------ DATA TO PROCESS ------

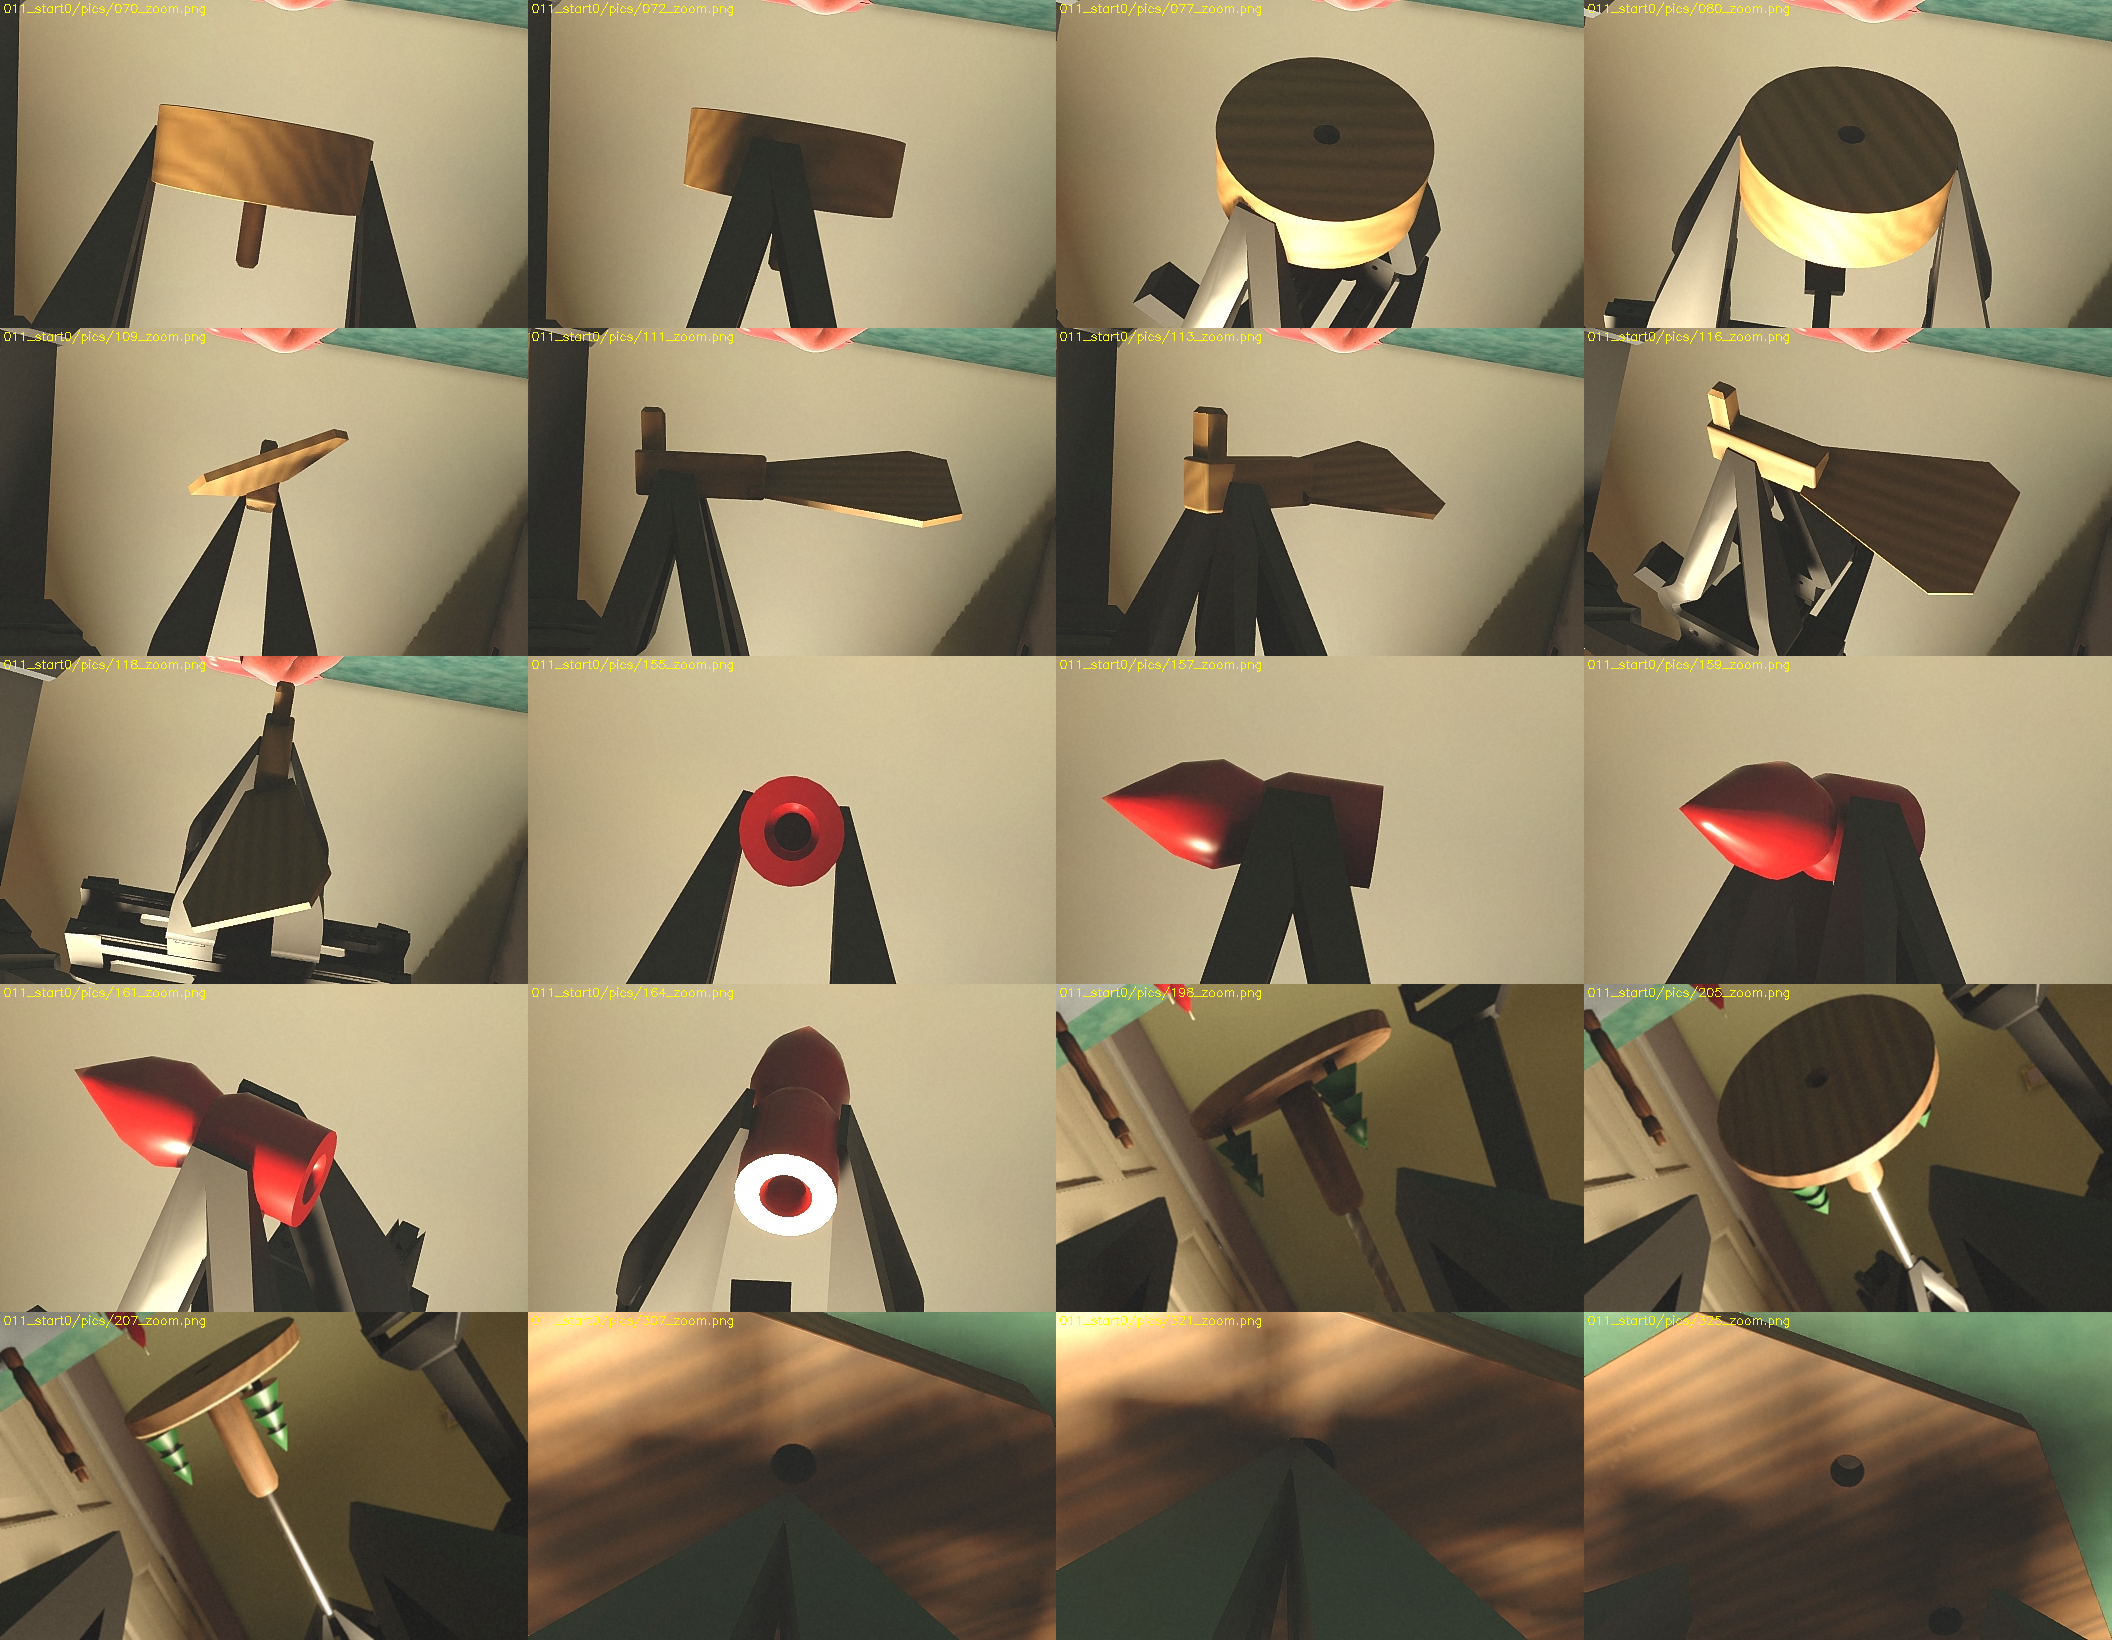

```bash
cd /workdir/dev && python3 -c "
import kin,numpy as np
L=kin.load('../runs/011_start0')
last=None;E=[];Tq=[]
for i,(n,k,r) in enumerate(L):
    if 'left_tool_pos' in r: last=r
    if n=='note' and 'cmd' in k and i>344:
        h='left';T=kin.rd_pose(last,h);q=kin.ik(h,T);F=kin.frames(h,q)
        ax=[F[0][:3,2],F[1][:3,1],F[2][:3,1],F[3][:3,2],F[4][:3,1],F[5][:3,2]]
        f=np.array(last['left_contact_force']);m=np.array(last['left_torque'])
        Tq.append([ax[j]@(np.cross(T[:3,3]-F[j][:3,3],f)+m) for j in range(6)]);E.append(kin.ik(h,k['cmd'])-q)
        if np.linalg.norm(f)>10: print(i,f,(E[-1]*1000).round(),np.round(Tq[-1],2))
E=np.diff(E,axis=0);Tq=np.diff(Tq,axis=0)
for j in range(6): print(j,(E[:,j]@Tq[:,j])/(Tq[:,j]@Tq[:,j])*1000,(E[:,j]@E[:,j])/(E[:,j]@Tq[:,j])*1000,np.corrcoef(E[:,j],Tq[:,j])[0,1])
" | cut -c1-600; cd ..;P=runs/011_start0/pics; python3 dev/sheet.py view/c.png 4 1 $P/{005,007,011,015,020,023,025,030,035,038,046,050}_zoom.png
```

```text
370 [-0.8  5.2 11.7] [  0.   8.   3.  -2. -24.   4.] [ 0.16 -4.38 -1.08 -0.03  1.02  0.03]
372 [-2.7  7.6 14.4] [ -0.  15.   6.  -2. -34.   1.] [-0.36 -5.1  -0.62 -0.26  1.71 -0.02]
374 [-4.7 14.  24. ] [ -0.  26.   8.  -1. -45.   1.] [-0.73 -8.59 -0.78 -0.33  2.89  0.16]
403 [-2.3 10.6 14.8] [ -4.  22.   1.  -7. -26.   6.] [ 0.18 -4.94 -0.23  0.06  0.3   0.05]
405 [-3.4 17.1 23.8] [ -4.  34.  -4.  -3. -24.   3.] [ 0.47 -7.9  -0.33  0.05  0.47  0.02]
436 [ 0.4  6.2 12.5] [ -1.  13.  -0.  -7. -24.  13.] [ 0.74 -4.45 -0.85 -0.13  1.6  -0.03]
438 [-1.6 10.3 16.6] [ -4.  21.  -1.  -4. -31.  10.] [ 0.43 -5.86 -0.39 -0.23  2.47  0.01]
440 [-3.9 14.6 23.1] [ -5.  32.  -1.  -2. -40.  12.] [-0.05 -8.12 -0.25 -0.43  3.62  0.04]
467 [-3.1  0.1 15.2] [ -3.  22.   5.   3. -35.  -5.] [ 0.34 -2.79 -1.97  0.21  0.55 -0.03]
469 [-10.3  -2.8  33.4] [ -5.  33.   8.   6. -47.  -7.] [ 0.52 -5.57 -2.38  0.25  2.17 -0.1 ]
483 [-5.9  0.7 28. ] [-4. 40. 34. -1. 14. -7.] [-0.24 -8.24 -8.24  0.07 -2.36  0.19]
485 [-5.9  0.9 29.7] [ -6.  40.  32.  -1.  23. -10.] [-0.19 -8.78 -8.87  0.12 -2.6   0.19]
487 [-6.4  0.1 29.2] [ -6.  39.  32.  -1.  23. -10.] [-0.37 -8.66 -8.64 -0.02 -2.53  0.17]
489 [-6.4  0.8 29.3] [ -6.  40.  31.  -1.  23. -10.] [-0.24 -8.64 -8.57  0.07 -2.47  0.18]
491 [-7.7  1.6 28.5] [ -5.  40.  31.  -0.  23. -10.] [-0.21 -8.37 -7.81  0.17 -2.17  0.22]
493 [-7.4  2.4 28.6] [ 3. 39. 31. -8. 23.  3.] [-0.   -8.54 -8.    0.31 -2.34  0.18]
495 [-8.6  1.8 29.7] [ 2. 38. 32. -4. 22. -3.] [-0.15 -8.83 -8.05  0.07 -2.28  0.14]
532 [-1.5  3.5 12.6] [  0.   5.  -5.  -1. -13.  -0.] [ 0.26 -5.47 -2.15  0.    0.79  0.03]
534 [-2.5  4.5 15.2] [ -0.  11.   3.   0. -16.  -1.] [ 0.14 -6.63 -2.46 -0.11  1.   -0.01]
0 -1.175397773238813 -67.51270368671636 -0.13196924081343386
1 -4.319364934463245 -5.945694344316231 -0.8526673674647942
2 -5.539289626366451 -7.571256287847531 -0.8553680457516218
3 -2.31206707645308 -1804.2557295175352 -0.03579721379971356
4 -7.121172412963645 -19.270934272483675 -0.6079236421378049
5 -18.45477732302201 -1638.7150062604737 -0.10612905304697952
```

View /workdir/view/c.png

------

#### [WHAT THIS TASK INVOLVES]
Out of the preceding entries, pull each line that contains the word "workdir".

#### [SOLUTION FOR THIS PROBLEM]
cd /workdir/dev && python3 -c "
View /workdir/view/c.png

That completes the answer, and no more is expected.